One of the key issues for protesting doctors is the legal sentencing of a colleague for what is generally considered daily practice – namely, giving instructions verbally.

Requiring all verbal instructions to be followed up by doctors to ensure they had been carried out would create an impossible and impractical workload, medics say.

Doctors speaking out in support of their convicted colleague also say she has been made scapegoat for a tragic outcome in a department which has received criticism from the Danish Health Authority for overstretched working conditions.

“Patients deserve competent and conscientious doctors that are allowed to use their professional competencies, rather than spending all their time documenting and double-checking based on over-detailed guidelines and concerns about being sued,” junior doctor Martine Aabye told Ugeskriftet last week.

“The mistakes that were made in [the Svendborg] case happen every single day at all departments. Unfortunately in this case there was an unlucky combination and the consequences for the patient were tragic – of course we are sympathetic to the loved ones. But the solution is not to place individual blame for the events on the youngest person or to create more guidelines or documentation requirements, closely detailing how we spend every minute of every day. That is already unrealistic if we are to live up to [demands] while carrying out our most important duty, which in the end is to care for patients,” Aabye said.

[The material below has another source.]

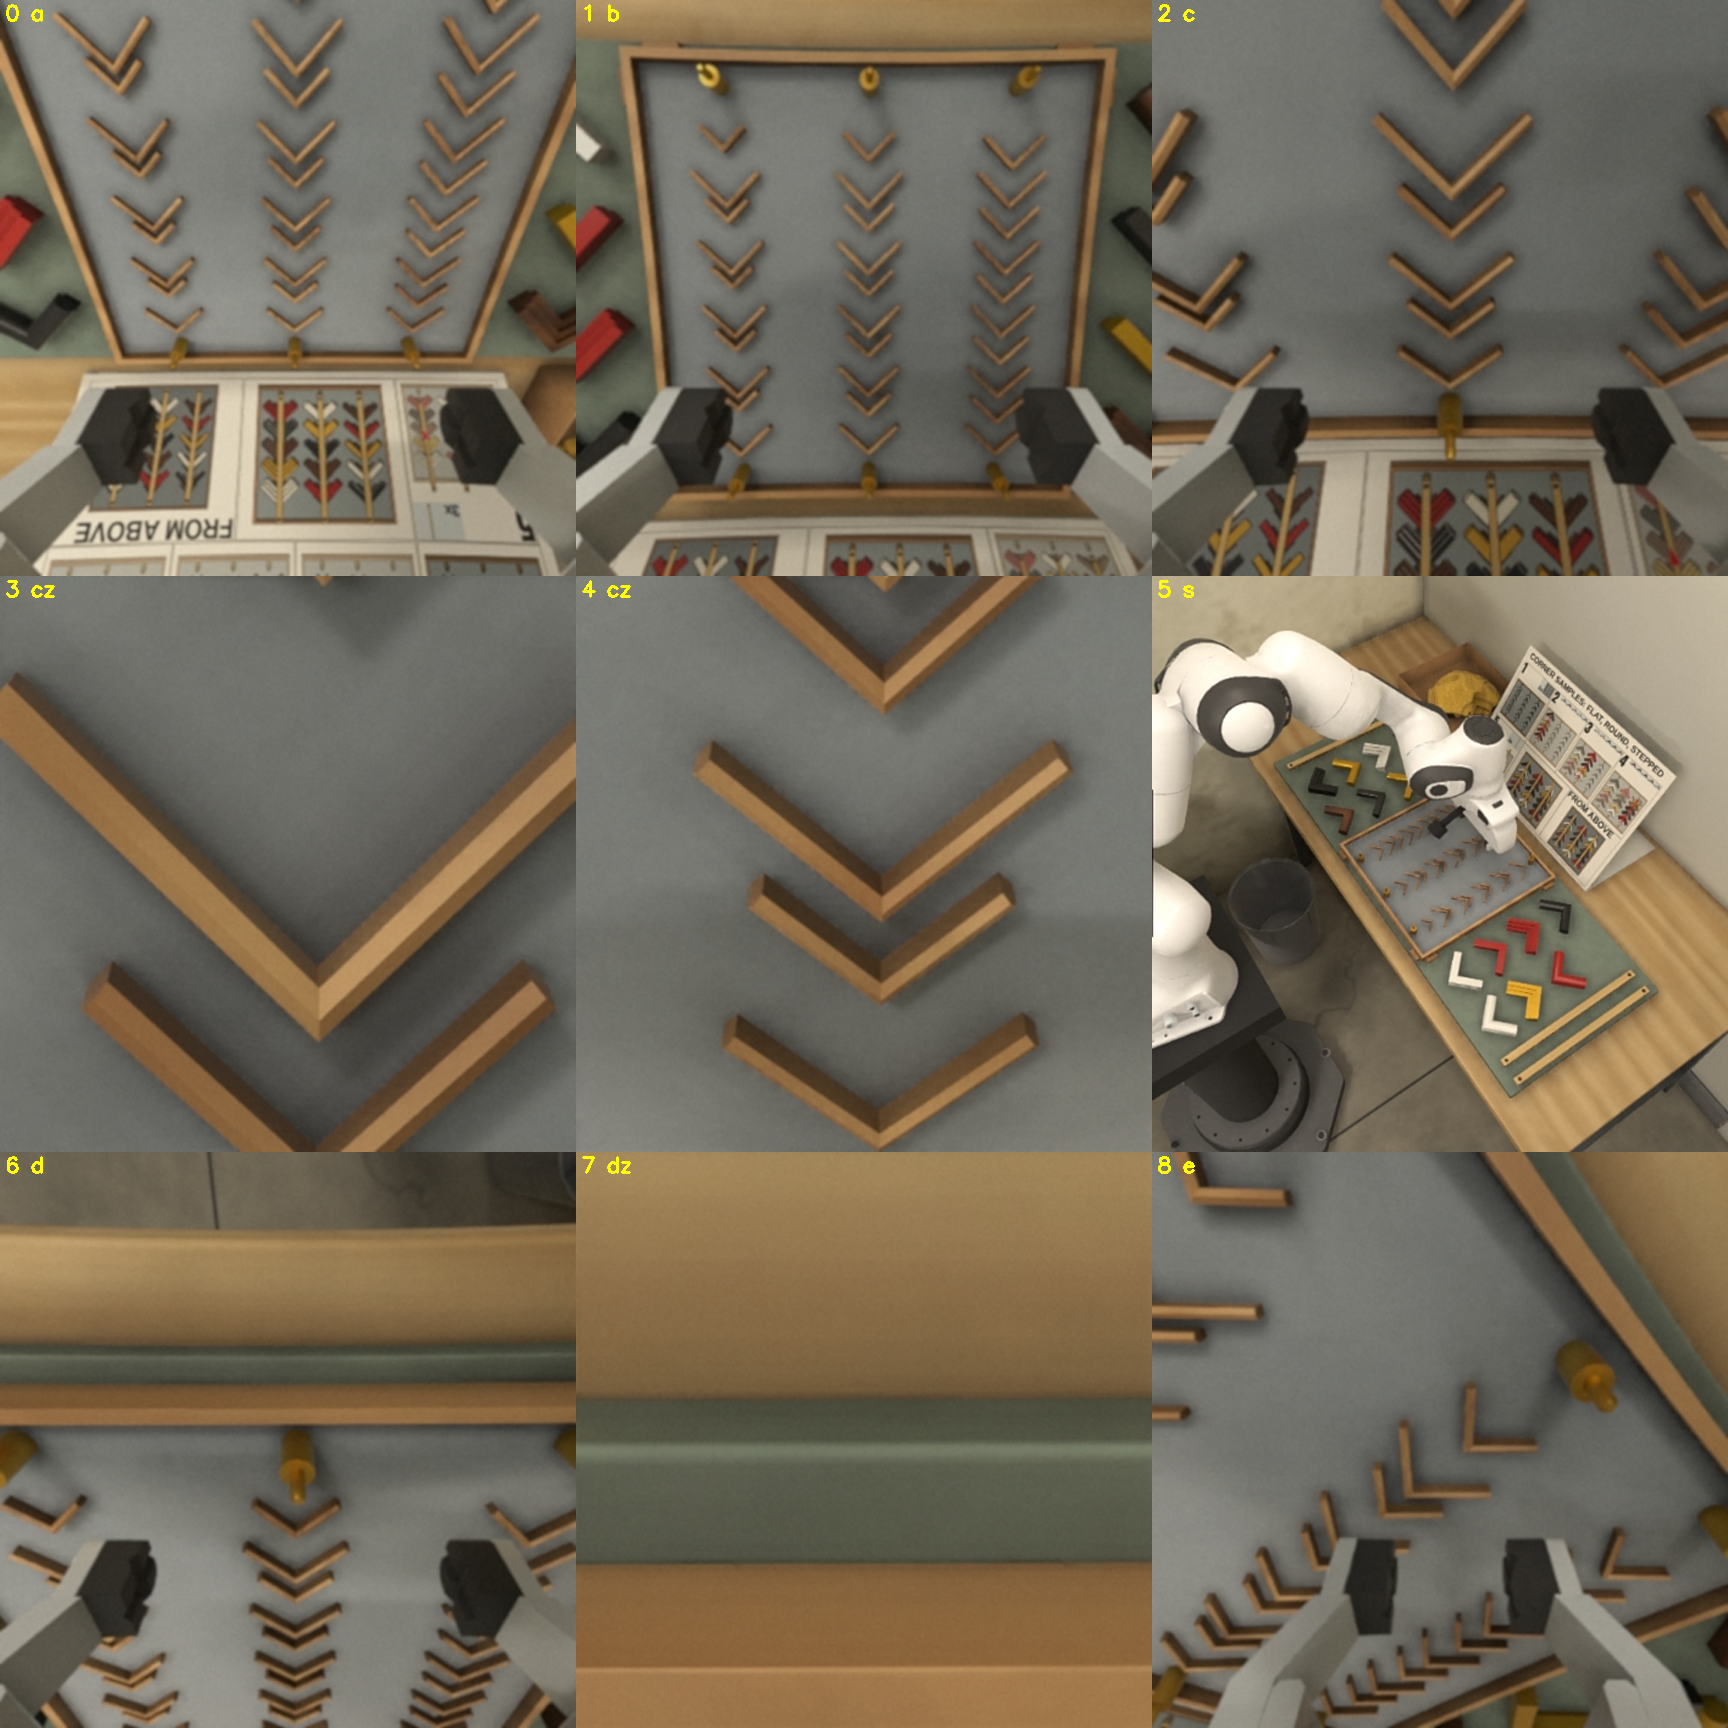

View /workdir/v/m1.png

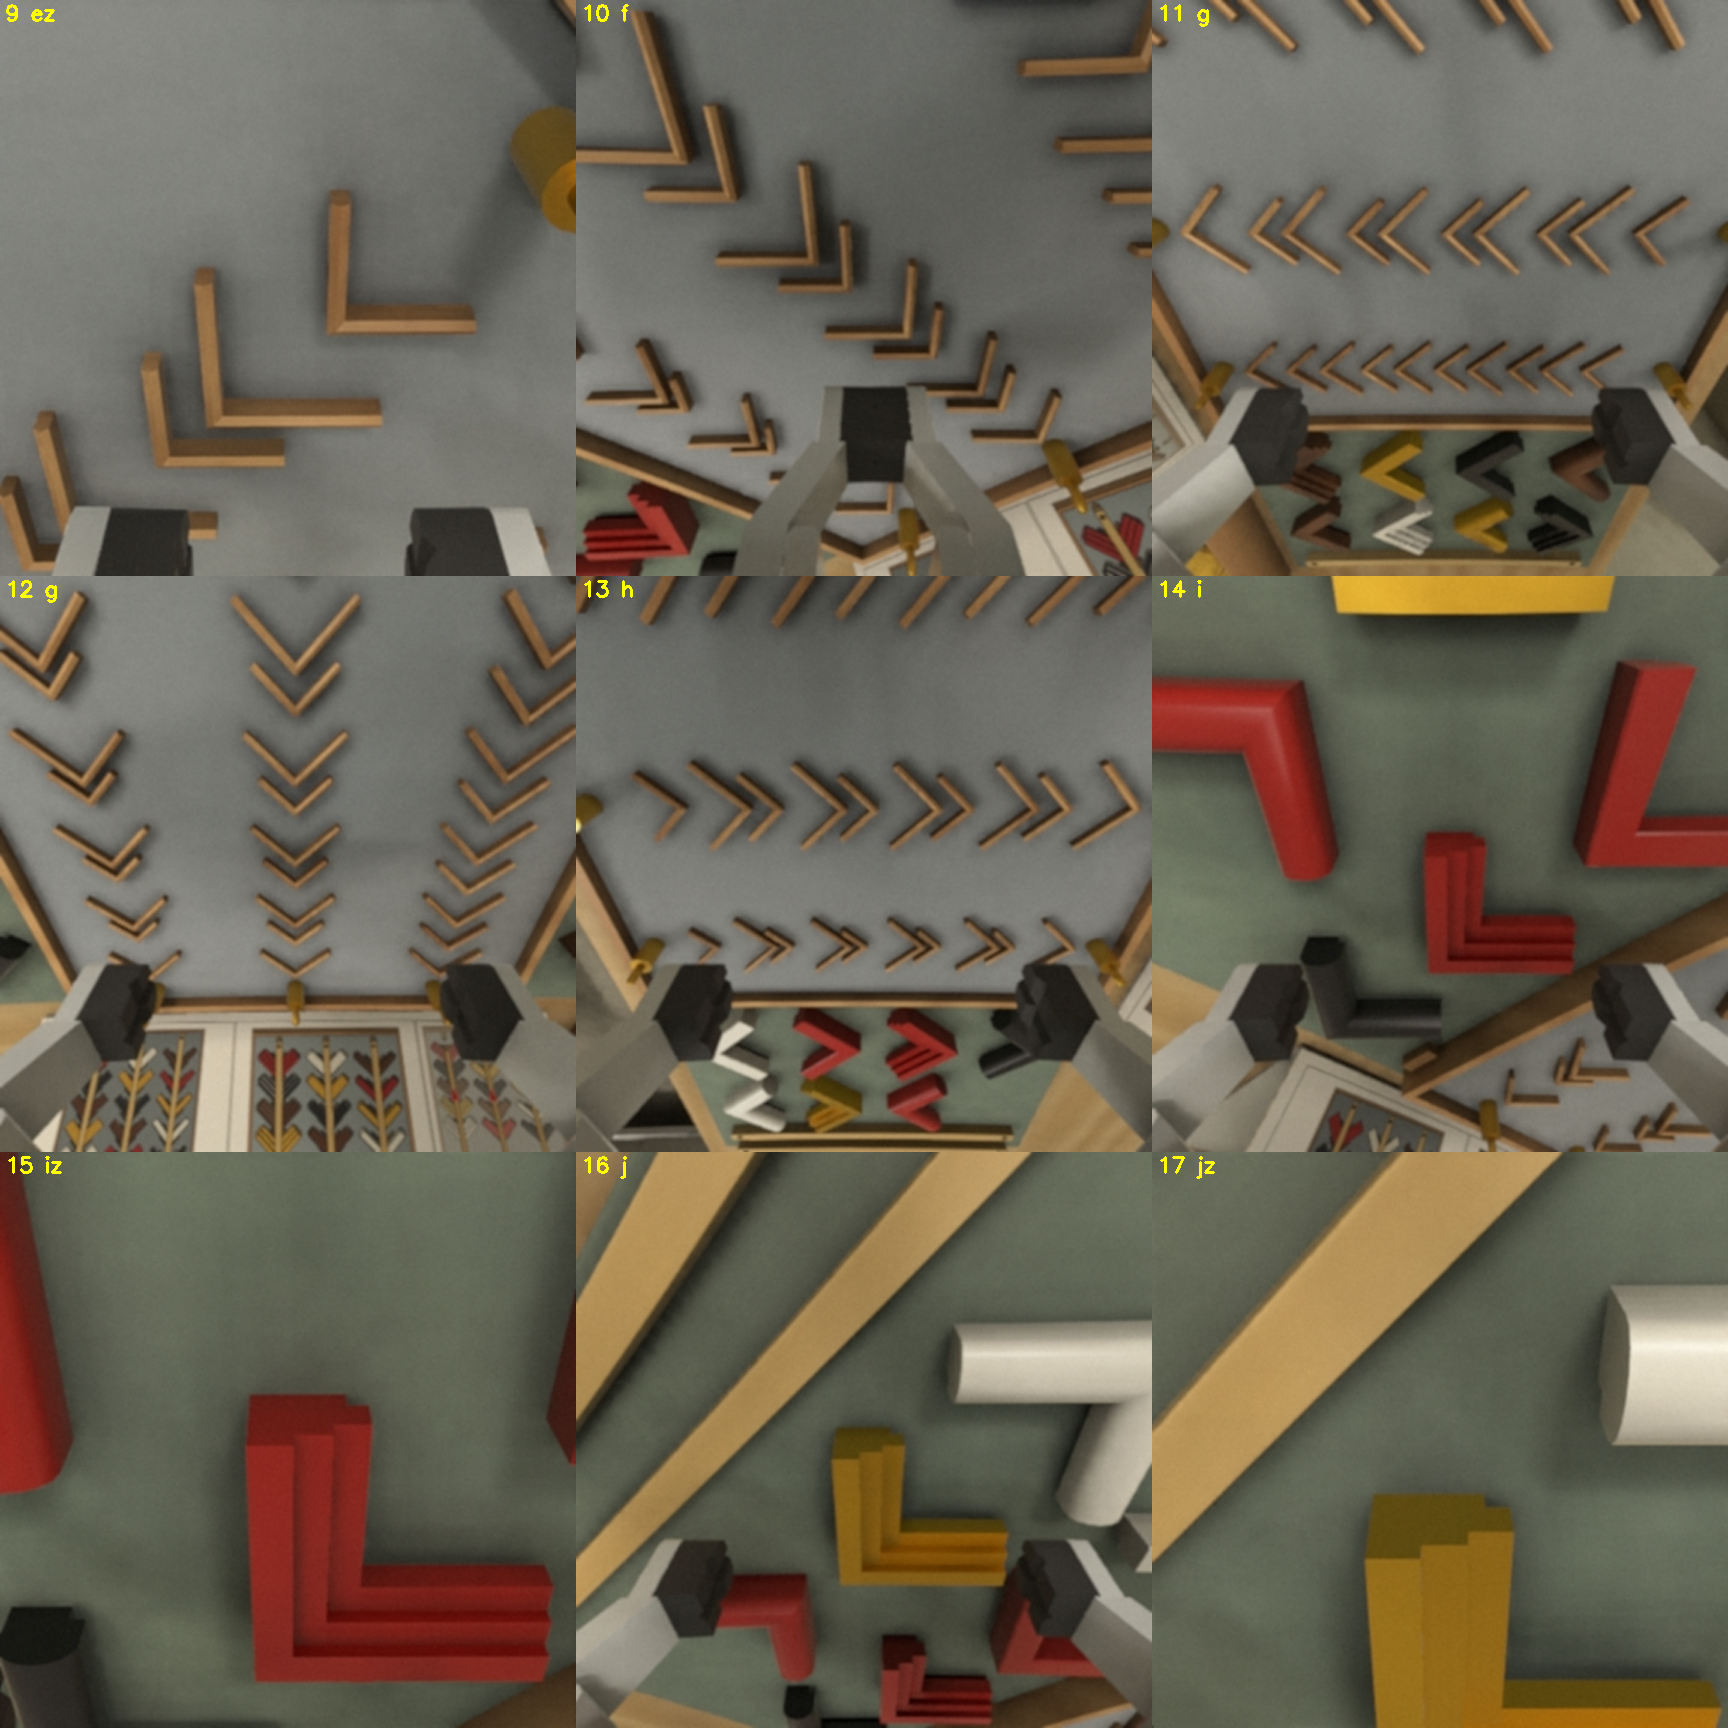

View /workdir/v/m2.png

Another doctor who has supported the campaign told broadcaster DR that overstrained systems in Danish hospitals can be a large part of the reason for dangerous communication breakdowns.

“We want to bring attention to the fact that it’s not necessarily mistakes by doctors that lead to patient deaths. It can be problems with the system, and the system is simply under too much strain,” Iza Alfredsen, a former colleague of the convicted doctor, told DR Fyn.

The junior doctor will now appeal against the charges at the Højesteret, Denmark’s Supreme Court. The appeal will be supported by the Danish Medical Association as well as the Yngre Læger young doctors’ association.